Notebooks — streaming_ingest-events-spark-iceberg¶
Auto-extracted from jupyter/notebook.ipynb and zeppelin/notebook.zpln.
Both notebooks implement identical logic in PySpark and Scala.
1. Section map¶
| Subsection | Scala (Zeppelin) | PySpark (Jupyter) |
|---|---|---|
| 2.1 Setup | ✓ | ✓ |
| 2.2 Read | ✓ | ✓ |
| 2.3 Transform | ✓ | ✓ |
| 2.4 Write | ✓ | ✓ |
| 2.5 Verify | ✓ | ✓ |
2. Walkthrough¶
2.1 Setup¶
Scala (Zeppelin):
import spark.implicits._
import org.apache.spark.sql.functions._
import org.apache.spark.sql.types._
PySpark (Jupyter):
from pyspark.sql import SparkSession
from pyspark.sql import functions as F
from pyspark.sql.types import StringType, StructType, TimestampType
spark = SparkSession.builder.remote("sc://spark-connect:15002").getOrCreate()
2.2 Read¶
Scala (Zeppelin):
val raw = spark.readStream
.format("kafka")
.option("kafka.bootstrap.servers", "redpanda:9092")

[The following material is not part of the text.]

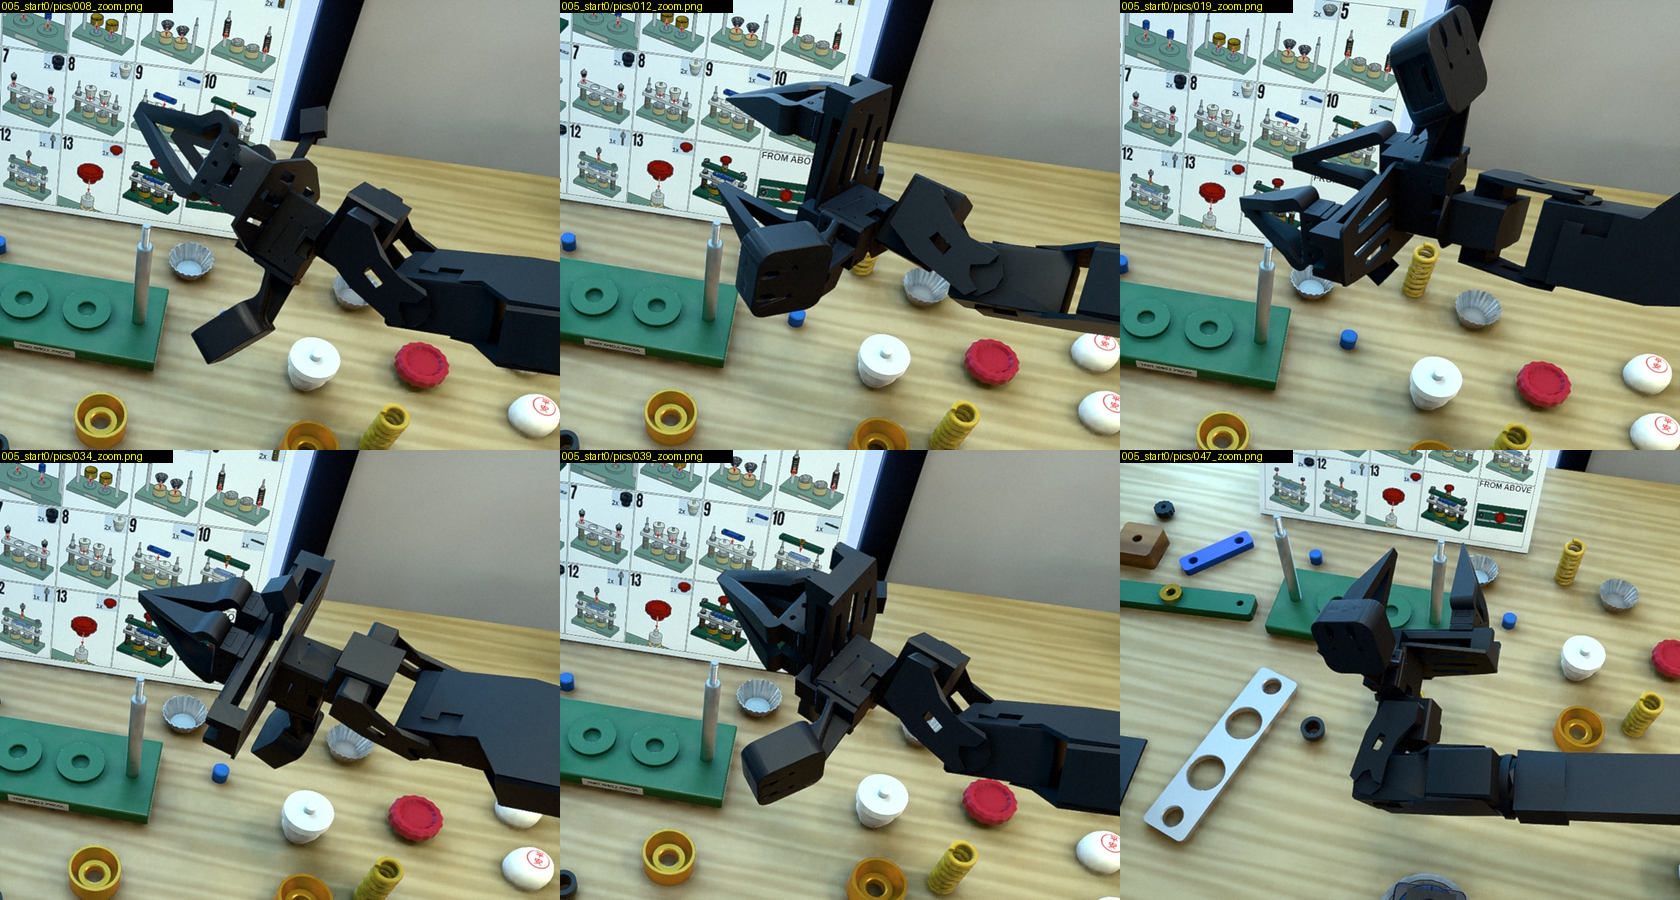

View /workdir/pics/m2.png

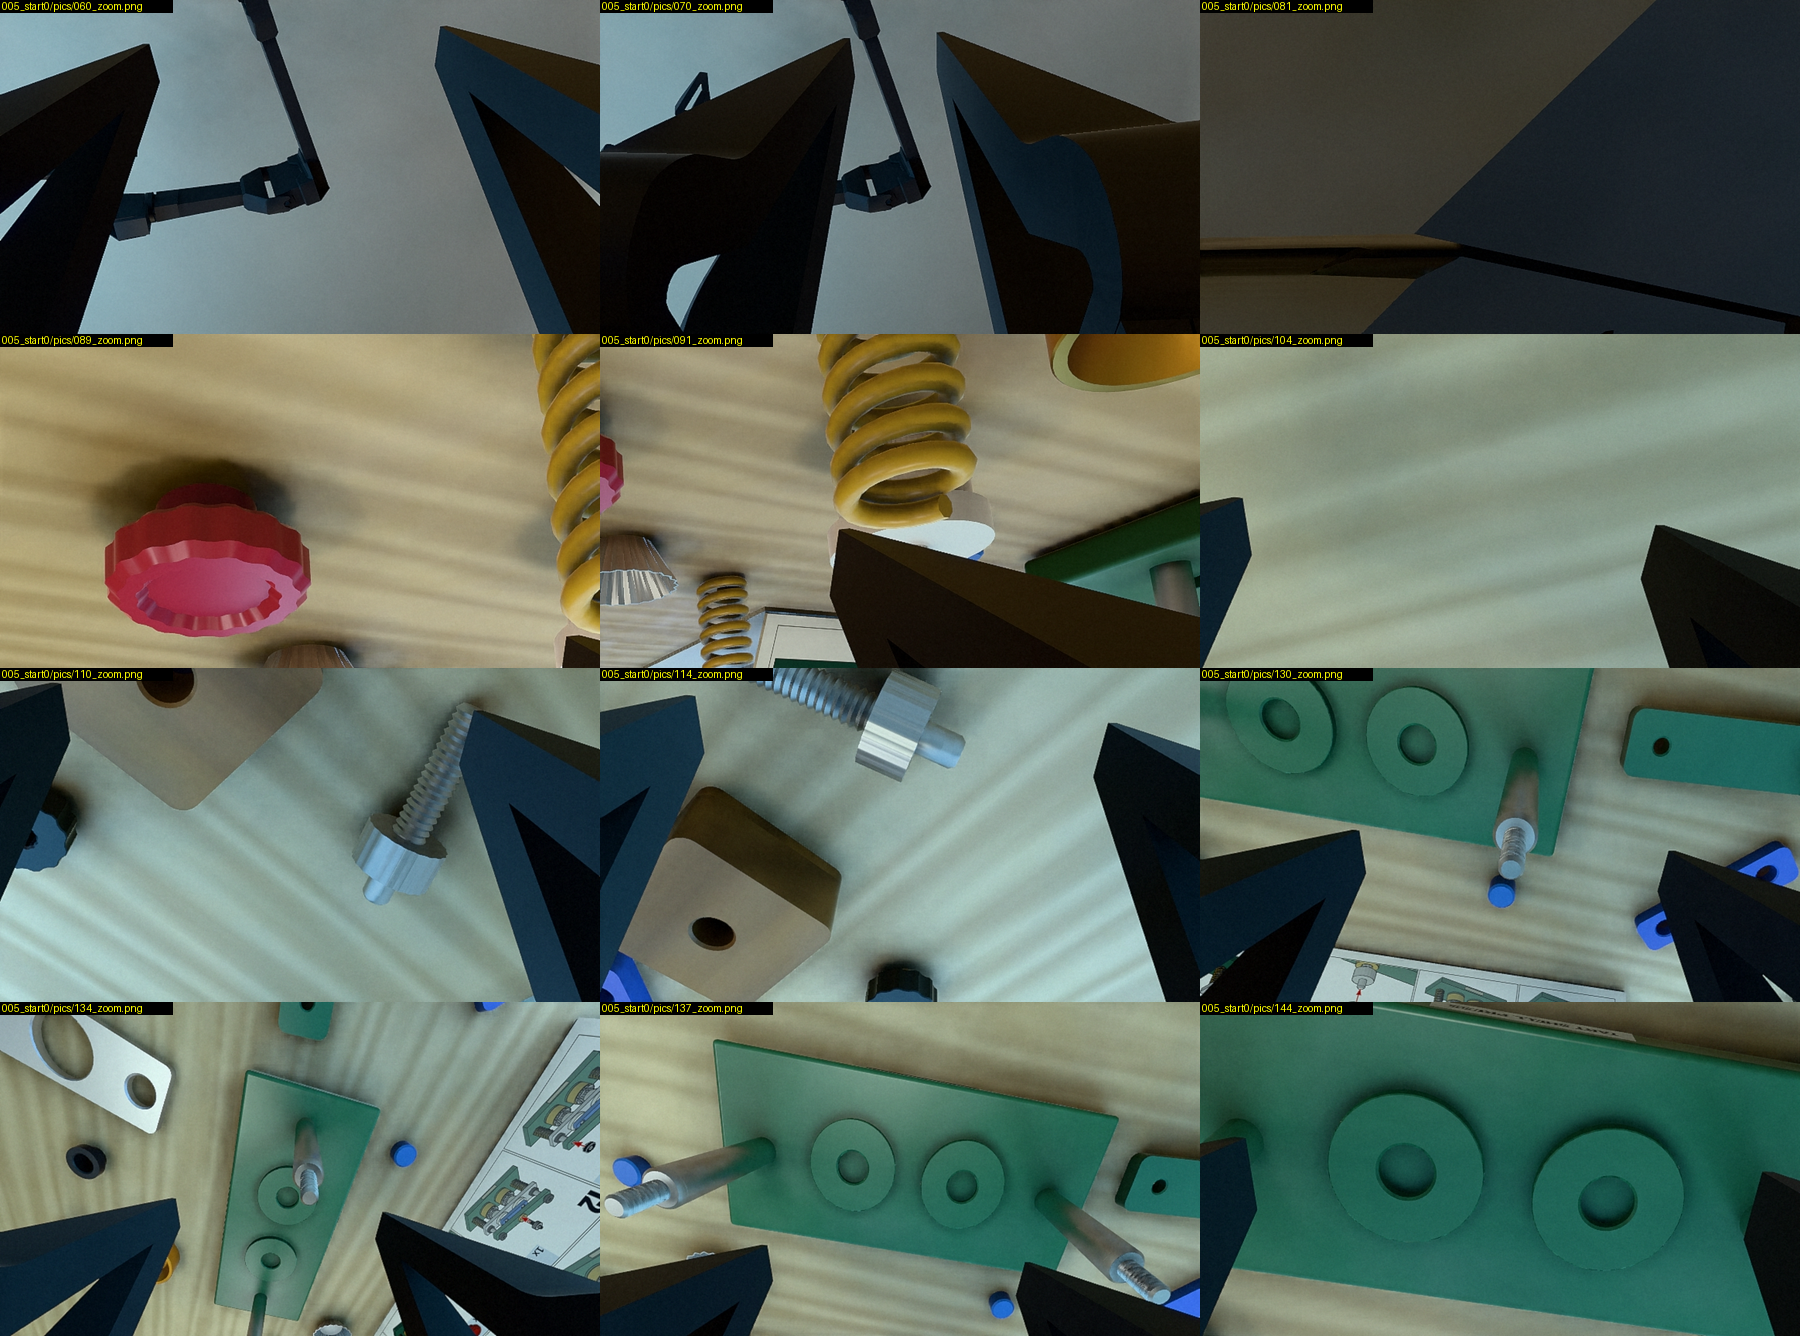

.option("subscribe", "events")
.option("startingOffsets", "earliest")
.load()
PySpark (Jupyter):
raw = (
spark.readStream
.format("kafka")
.option("kafka.bootstrap.servers", "redpanda:9092")
.option("subscribe", "events")
.option("startingOffsets", "earliest")
.load()
)
2.3 Transform¶
Scala (Zeppelin):
val schema = new StructType()
.add("user_id", StringType)
.add("event", StringType)
.add("ts", TimestampType)
val events = raw
.select(from_json($"value".cast("string"), schema).as("e"))
.select("e.*")
PySpark (Jupyter):
schema = (
StructType()
.add("user_id", StringType())
.add("event", StringType())
.add("ts", TimestampType())
)
events = raw.select(
F.from_json(F.col("value").cast("string"), schema).alias("e")
).select("e.*")
2.4 Write¶
Scala (Zeppelin):
val query = events.writeStream
.format("iceberg")
.outputMode("append")
.option("checkpointLocation", "s3a://checkpoints/events")
.toTable("lakehouse.bronze.events")
// Run query.awaitTermination() to keep the stream alive for a live Redpanda topic
PySpark (Jupyter):
query = (
events.writeStream
.format("iceberg")
.outputMode("append")
.option("checkpointLocation", "s3a://checkpoints/events")
.toTable("lakehouse.bronze.events")
)
# Run query.awaitTermination() to keep the stream alive for a live Redpanda topic
2.5 Verify¶
Scala (Zeppelin):
PySpark (Jupyter):
3. Scala / PySpark parity¶
Both notebooks share the same numbered sections and produce identical Iceberg tables; only the language and interpreter differ.
4. How to run¶
Open the scenario's zeppelin/notebook.zpln on the Atlas Zeppelin UI or jupyter/notebook.ipynb on JupyterHub, then run all paragraphs/cells top to bottom.